Antes de volver al autobús, los profesores repartieron bolsas con la comida, junto con la recomendación de no dejar todo lleno de migas. A Kartan y Robert, por supuesto, no les dieron; pero una niña pequeña y delgada le ofreció la suya a Kartan, diciéndole que si comía se mareaba y devolvía. También les dieron bolsas de patatas fritas y chocolatinas, manzanas y chicles.
—Es mejor que el pan de miel —dijo Kartan sonriendo mientras mordía una chocolatina.
Kartan parecía aceptar con tanta naturalidad los acontecimientos del día que Robert empezó a sentirse molesto. Sobre él recaía toda la responsabilidad de encontrar el camino de vuelta a Locharden y las piedras, y Kartan no daba muestras de pensar en lo que sucedería una vez que estuvieran allí. Lo único que Robert podía hacer era no recordarle los problemas a los que todavía tenían que enfrentarse.
A la hora de volver al autobús, el señor Fisher se quedó un poco sorprendido ante la impaciencia que mostraban los niños por llegar al zoo. Varias veces les oyó decir: «¡Estoy deseando ver los elefantes!», o «¿A que sería estupendo merendar con los monos?».
Cuando finalmente el autobús se detuvo, el señor Fisher les recordó, con breves palabras, que podían moverse a su aire, pero que tenían que estar en el acuario, junto a la puerta principal, a las cuatro en punto. Hasta entonces, podían hacer lo que quisieran.
—¿Dónde están los elefantes? —le preguntó Dick Chapman al profesor mientras los demás niños bajaban en tropel del autobús, llevándoselo casi por delante.

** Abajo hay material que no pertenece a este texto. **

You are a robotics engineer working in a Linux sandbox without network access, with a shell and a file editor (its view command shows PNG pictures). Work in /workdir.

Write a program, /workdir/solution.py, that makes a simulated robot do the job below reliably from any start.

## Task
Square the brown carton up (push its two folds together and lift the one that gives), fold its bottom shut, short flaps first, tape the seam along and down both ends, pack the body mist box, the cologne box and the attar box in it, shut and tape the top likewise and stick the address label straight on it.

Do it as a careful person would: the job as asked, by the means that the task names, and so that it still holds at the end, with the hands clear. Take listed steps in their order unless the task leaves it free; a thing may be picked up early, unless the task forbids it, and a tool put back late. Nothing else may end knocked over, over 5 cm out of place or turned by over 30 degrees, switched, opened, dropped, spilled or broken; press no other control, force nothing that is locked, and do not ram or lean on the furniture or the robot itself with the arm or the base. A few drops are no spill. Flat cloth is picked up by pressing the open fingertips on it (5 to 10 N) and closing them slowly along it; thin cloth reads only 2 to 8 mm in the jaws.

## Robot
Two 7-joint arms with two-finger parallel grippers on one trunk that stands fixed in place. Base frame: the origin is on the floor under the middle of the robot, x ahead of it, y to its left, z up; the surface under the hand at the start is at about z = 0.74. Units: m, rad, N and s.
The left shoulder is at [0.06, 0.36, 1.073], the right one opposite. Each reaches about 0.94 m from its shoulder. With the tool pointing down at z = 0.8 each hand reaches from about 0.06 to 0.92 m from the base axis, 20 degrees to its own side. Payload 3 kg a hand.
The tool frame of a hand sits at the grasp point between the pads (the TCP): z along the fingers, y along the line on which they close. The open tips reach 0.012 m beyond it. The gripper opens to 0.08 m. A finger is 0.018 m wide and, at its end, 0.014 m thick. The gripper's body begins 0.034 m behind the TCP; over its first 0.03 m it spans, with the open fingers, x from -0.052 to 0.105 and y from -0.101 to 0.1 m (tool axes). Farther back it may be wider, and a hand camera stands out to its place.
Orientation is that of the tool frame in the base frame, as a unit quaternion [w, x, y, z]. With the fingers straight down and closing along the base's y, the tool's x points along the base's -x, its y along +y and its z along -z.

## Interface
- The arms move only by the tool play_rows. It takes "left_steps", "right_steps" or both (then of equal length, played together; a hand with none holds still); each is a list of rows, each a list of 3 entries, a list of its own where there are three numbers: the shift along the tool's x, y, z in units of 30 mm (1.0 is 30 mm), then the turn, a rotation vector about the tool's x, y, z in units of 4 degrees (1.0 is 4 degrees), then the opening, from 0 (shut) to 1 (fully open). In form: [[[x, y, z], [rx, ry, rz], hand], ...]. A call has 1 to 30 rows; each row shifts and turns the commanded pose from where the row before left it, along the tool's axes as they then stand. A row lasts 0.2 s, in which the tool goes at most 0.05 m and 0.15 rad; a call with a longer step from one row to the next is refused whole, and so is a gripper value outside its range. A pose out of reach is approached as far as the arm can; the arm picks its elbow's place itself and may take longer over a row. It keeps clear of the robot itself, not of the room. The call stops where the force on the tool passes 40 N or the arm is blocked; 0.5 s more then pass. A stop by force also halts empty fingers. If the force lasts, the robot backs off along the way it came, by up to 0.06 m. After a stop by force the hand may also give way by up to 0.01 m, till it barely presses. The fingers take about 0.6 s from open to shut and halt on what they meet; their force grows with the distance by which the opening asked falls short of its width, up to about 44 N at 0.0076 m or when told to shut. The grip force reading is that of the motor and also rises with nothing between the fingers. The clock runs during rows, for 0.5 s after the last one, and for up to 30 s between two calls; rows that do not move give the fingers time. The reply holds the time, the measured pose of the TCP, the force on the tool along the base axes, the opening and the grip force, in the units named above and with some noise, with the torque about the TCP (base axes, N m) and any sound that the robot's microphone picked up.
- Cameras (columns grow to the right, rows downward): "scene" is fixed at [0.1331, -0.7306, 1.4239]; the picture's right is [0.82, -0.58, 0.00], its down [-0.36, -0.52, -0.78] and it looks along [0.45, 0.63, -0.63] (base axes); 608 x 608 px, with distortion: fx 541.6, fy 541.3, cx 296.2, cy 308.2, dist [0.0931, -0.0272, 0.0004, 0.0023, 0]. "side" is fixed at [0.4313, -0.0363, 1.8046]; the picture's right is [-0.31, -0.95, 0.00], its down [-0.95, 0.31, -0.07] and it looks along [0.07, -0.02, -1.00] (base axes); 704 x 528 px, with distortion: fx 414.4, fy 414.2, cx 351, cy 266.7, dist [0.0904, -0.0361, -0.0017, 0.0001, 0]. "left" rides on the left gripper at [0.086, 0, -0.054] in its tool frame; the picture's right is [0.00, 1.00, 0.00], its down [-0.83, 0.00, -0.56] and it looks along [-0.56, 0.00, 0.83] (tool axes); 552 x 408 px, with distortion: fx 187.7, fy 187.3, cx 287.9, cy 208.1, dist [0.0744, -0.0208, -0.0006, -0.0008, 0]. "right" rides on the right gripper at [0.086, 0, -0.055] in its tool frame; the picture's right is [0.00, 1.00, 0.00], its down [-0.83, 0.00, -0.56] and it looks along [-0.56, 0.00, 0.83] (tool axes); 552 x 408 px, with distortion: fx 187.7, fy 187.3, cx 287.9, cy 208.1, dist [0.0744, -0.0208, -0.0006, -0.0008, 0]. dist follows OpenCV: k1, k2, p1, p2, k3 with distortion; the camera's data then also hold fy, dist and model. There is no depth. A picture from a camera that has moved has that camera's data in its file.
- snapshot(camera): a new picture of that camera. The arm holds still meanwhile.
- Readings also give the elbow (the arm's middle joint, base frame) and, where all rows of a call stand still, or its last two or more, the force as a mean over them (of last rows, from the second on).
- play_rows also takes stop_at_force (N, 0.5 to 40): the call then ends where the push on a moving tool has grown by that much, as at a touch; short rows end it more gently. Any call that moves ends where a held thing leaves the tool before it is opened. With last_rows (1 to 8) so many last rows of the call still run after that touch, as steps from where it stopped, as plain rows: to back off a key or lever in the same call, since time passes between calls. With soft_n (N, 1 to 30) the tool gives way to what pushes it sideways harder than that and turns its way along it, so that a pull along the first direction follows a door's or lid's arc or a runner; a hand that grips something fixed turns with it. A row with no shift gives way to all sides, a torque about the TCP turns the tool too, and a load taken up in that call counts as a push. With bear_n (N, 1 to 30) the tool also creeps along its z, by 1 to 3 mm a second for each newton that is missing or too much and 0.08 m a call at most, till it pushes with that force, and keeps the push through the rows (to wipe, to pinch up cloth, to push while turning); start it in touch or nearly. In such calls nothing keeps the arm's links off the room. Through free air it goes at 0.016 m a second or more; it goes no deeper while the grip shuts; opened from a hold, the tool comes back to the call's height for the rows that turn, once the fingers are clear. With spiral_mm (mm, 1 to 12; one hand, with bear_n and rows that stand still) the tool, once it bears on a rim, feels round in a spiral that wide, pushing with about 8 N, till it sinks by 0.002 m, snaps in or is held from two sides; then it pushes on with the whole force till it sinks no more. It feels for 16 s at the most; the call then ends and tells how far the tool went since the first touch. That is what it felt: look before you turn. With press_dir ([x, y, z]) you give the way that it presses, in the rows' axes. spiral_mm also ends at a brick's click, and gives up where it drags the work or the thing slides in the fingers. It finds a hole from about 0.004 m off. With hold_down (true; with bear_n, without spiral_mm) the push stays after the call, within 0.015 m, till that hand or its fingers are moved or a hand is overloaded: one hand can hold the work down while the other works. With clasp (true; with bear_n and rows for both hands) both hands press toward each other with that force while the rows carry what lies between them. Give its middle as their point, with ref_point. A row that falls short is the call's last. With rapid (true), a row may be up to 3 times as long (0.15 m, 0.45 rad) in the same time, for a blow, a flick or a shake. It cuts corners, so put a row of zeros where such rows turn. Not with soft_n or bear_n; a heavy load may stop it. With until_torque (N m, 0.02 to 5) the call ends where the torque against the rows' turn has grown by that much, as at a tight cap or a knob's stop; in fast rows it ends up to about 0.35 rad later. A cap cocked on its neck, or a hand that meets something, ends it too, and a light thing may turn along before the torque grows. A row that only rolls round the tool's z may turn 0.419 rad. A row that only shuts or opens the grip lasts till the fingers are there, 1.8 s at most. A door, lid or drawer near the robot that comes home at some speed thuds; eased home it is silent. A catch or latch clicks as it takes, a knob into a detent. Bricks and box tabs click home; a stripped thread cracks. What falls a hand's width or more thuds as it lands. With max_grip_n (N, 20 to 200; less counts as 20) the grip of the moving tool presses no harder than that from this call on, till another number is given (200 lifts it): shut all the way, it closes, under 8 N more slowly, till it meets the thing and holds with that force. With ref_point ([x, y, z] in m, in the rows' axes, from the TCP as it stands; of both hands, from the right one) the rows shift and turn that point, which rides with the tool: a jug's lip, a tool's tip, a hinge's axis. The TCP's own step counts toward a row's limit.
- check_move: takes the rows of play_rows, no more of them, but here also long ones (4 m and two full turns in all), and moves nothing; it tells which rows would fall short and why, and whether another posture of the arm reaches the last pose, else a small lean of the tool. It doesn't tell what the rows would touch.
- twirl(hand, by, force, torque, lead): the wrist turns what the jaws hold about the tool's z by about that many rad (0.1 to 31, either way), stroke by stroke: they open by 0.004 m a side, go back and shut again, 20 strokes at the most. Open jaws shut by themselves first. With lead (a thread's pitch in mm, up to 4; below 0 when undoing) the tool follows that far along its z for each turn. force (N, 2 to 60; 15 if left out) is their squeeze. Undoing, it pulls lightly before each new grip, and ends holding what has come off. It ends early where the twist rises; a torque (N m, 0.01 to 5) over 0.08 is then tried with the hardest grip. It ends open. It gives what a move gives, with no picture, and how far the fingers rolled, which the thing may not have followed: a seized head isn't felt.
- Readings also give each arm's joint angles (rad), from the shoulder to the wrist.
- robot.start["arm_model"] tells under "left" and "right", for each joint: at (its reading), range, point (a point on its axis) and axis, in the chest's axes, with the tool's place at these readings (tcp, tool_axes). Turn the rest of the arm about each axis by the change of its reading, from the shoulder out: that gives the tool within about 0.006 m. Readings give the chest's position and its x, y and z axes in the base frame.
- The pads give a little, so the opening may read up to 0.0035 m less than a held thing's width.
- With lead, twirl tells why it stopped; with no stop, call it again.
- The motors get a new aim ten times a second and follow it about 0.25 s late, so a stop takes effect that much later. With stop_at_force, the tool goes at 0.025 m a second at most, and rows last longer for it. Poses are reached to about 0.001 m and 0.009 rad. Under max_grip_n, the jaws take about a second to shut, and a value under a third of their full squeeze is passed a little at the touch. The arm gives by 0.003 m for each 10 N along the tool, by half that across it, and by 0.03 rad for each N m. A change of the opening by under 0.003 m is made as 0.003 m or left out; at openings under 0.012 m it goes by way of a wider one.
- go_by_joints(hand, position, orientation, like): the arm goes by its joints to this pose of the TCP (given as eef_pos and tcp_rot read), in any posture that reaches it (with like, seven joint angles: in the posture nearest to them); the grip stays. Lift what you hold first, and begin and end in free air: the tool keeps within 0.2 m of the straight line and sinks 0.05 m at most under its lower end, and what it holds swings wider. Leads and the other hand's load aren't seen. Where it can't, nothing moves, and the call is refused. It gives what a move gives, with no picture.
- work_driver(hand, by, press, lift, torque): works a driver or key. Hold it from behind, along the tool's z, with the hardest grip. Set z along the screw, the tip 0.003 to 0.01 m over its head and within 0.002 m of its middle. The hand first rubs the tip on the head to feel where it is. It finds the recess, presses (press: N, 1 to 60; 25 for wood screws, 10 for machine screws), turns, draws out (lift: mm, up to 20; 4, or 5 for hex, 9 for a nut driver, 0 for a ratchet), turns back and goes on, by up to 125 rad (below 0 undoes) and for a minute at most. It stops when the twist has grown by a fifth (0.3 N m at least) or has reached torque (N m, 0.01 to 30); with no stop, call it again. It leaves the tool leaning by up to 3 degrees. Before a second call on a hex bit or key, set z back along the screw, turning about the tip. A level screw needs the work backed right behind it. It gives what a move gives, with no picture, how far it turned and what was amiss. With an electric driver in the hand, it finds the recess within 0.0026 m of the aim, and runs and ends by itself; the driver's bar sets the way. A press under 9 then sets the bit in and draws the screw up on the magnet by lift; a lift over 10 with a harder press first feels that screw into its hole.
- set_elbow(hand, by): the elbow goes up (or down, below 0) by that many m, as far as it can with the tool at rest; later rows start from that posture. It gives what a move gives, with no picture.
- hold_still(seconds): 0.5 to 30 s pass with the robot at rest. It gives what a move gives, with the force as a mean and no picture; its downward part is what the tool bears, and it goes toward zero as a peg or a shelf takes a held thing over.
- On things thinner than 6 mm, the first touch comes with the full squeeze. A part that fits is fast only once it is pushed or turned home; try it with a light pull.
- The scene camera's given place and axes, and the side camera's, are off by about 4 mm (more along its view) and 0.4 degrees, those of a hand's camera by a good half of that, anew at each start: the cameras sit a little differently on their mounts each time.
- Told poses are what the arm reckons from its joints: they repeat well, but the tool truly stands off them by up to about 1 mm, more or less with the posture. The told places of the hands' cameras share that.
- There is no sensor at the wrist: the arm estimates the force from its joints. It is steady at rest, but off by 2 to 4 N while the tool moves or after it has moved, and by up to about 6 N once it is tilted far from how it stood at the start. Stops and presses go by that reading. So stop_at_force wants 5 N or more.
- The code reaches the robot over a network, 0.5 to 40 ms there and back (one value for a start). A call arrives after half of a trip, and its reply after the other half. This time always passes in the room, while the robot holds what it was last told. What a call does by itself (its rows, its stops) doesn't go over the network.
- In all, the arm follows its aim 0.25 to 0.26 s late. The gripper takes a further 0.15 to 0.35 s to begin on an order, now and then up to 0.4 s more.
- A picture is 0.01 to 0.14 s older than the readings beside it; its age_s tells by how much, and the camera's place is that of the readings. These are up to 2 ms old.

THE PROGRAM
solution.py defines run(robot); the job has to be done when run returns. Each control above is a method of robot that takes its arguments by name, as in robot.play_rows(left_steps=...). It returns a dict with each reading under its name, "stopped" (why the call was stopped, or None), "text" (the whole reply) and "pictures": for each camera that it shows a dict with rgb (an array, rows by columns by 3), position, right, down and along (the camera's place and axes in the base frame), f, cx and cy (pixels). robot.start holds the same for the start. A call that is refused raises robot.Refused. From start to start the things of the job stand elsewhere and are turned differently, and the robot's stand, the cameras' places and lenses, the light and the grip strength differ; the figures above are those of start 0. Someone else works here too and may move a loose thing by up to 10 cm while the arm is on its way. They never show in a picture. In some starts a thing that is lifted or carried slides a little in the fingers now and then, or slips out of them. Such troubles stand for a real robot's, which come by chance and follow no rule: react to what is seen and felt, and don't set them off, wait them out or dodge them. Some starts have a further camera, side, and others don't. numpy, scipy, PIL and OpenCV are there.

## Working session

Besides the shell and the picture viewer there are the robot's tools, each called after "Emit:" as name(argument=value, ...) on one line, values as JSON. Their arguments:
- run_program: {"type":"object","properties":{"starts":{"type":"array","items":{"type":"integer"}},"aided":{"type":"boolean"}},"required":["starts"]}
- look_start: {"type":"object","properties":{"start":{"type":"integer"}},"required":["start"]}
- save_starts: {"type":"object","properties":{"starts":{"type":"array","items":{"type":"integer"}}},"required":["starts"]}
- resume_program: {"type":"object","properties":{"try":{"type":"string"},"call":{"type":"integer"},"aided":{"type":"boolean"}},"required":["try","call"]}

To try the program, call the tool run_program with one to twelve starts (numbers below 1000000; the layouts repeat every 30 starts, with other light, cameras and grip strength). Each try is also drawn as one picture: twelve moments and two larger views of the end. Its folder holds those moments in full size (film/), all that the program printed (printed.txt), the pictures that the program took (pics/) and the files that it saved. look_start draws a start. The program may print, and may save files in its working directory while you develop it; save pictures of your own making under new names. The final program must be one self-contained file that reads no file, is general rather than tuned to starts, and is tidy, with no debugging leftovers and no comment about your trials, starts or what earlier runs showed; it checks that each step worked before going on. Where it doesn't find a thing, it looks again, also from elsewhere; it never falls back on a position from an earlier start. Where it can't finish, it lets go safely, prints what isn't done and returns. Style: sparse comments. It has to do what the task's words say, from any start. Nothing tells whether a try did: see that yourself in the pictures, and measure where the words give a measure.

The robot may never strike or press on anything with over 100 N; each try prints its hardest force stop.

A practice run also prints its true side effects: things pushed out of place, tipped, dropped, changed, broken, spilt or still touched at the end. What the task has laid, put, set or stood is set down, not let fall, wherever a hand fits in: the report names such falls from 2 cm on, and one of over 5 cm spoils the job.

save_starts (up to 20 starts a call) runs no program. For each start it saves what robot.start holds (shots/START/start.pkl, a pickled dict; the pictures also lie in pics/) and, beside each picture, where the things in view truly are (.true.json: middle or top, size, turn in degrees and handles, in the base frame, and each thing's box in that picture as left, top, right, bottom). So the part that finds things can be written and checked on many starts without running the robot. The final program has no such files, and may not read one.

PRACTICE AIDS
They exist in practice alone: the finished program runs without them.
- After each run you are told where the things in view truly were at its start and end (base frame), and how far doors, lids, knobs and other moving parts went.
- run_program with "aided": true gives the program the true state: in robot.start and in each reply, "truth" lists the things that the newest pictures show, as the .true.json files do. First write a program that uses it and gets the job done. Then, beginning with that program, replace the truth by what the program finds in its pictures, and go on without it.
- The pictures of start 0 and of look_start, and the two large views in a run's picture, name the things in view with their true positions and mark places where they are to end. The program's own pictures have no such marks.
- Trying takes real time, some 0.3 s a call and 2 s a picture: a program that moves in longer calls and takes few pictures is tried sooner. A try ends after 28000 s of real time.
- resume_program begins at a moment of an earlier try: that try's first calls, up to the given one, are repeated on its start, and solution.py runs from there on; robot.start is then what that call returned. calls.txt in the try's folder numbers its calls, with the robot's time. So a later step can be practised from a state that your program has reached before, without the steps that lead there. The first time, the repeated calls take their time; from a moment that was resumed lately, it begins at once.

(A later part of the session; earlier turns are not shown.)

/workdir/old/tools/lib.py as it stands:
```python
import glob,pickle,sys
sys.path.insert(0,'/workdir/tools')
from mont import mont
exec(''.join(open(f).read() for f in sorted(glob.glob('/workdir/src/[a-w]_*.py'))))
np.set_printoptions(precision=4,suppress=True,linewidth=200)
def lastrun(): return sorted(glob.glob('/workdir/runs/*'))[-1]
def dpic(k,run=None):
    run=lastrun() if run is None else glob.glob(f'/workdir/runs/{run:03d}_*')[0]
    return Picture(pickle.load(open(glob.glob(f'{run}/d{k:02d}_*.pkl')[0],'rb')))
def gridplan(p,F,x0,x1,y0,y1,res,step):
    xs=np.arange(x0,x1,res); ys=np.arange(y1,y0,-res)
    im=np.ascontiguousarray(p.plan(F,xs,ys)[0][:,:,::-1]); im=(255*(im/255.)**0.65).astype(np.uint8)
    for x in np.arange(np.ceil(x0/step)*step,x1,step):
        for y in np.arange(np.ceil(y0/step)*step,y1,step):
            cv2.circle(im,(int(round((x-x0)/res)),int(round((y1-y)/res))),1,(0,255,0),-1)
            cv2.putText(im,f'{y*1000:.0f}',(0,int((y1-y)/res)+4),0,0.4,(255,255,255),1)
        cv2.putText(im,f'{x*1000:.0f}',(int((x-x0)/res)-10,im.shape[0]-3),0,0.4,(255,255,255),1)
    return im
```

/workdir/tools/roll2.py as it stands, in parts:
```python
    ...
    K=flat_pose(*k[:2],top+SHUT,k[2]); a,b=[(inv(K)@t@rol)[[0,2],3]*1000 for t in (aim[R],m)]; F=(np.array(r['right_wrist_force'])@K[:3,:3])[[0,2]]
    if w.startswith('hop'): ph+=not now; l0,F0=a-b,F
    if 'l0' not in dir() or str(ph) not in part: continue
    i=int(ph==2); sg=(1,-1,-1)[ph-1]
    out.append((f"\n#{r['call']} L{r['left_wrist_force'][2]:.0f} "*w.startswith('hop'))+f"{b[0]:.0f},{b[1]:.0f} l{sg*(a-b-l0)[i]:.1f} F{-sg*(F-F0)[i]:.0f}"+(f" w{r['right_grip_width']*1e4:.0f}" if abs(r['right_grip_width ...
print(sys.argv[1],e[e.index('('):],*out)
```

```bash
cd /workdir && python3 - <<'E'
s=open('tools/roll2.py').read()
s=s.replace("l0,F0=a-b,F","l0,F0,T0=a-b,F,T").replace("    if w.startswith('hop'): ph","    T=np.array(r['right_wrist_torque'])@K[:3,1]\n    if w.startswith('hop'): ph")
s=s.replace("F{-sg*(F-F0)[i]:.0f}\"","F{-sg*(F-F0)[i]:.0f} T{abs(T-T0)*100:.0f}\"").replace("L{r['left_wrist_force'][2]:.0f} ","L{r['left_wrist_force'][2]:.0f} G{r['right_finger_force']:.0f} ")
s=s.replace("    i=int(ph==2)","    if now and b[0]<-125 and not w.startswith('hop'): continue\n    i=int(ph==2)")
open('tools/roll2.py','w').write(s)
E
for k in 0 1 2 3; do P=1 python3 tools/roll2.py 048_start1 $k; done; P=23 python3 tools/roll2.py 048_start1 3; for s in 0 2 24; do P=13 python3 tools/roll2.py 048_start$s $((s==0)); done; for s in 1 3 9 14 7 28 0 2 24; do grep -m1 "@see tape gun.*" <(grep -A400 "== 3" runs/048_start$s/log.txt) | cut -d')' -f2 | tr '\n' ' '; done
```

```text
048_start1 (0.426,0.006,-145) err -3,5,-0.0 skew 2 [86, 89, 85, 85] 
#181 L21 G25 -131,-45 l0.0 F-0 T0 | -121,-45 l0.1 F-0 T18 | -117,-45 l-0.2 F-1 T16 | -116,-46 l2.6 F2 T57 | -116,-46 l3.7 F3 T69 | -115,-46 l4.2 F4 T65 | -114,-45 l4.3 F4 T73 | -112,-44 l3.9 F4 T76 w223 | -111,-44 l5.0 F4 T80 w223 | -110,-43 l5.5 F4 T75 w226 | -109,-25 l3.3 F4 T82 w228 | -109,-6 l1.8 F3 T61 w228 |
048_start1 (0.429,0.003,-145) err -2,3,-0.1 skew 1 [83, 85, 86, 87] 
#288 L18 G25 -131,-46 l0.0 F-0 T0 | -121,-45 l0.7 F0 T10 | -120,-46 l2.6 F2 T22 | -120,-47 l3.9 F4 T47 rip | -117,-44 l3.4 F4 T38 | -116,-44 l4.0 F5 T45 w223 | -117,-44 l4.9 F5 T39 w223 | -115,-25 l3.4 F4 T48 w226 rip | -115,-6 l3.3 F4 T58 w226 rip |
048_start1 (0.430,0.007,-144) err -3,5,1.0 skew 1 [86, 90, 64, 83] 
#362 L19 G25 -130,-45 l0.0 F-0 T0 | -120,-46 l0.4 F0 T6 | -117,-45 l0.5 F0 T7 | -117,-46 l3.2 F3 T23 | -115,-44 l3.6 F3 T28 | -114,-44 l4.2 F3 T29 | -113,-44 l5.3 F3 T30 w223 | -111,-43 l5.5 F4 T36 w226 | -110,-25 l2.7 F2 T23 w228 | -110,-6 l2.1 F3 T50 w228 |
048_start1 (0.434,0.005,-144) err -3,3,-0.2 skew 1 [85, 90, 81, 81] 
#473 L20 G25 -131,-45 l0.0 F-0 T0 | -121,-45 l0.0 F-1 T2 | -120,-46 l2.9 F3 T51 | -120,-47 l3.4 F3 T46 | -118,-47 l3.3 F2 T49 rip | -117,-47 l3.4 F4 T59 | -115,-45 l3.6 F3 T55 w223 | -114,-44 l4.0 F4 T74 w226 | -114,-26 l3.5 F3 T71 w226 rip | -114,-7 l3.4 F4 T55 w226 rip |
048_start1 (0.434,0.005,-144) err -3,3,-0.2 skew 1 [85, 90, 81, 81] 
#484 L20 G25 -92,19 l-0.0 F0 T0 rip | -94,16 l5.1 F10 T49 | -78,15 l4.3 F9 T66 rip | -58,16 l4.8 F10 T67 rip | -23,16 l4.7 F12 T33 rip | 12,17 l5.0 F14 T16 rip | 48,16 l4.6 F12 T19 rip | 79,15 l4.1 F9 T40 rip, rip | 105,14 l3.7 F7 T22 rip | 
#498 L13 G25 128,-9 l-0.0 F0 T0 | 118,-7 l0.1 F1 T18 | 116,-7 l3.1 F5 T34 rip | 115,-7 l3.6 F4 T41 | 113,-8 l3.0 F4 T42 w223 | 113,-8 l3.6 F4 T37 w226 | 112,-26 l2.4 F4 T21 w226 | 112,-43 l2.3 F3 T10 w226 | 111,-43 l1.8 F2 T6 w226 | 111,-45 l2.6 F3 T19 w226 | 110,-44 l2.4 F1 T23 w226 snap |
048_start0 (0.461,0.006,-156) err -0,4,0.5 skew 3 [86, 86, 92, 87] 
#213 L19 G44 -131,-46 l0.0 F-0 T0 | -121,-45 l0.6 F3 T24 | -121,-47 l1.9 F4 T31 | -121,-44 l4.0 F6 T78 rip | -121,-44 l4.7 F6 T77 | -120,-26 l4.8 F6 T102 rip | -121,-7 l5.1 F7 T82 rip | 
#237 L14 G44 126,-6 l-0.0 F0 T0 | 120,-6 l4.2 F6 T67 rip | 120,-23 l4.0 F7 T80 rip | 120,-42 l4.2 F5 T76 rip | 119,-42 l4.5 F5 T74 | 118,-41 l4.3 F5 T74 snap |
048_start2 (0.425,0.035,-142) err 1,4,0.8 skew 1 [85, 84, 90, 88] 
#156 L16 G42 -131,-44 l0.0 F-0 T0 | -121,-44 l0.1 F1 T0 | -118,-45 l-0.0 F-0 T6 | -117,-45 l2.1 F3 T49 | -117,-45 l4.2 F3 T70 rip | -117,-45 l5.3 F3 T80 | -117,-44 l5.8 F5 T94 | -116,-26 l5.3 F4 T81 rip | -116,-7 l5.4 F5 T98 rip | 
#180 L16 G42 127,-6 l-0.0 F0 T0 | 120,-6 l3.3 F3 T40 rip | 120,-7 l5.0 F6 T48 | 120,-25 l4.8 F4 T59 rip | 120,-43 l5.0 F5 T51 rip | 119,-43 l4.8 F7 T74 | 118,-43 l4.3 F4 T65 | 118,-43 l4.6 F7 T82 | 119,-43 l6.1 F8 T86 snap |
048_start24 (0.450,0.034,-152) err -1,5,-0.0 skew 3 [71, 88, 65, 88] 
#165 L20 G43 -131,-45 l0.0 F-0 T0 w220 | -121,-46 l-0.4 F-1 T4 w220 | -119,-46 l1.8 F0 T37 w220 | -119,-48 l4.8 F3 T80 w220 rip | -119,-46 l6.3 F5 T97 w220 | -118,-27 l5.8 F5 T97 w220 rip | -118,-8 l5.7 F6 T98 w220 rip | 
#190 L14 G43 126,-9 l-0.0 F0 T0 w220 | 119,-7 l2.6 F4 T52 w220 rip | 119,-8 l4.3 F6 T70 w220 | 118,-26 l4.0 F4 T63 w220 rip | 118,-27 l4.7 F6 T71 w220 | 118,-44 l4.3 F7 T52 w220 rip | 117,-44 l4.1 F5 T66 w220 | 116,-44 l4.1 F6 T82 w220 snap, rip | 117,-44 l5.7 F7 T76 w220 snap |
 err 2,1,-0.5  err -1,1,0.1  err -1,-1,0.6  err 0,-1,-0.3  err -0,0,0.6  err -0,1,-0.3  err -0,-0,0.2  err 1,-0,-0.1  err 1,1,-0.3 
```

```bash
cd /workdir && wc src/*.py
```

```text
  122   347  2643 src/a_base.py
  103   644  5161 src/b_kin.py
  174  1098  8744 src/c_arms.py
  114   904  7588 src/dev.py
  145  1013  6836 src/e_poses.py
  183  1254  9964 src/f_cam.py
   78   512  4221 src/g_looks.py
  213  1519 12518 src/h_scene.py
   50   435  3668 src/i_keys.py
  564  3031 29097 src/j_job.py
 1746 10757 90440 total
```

El señor Fisher le indicó la dirección con un débil ademán y miró consternado cómo los treinta niños —treinta y dos si se hubiera tomado la molestia de contarlos— salían en estampida a la búsqueda de los elefantes.
—¡Tanta excitación por un elefante! —murmuró, moviendo la cabeza. Luego buscó un rincón tranquilo junto a los osos polares y se sentó a descansar hasta las cuatro en punto.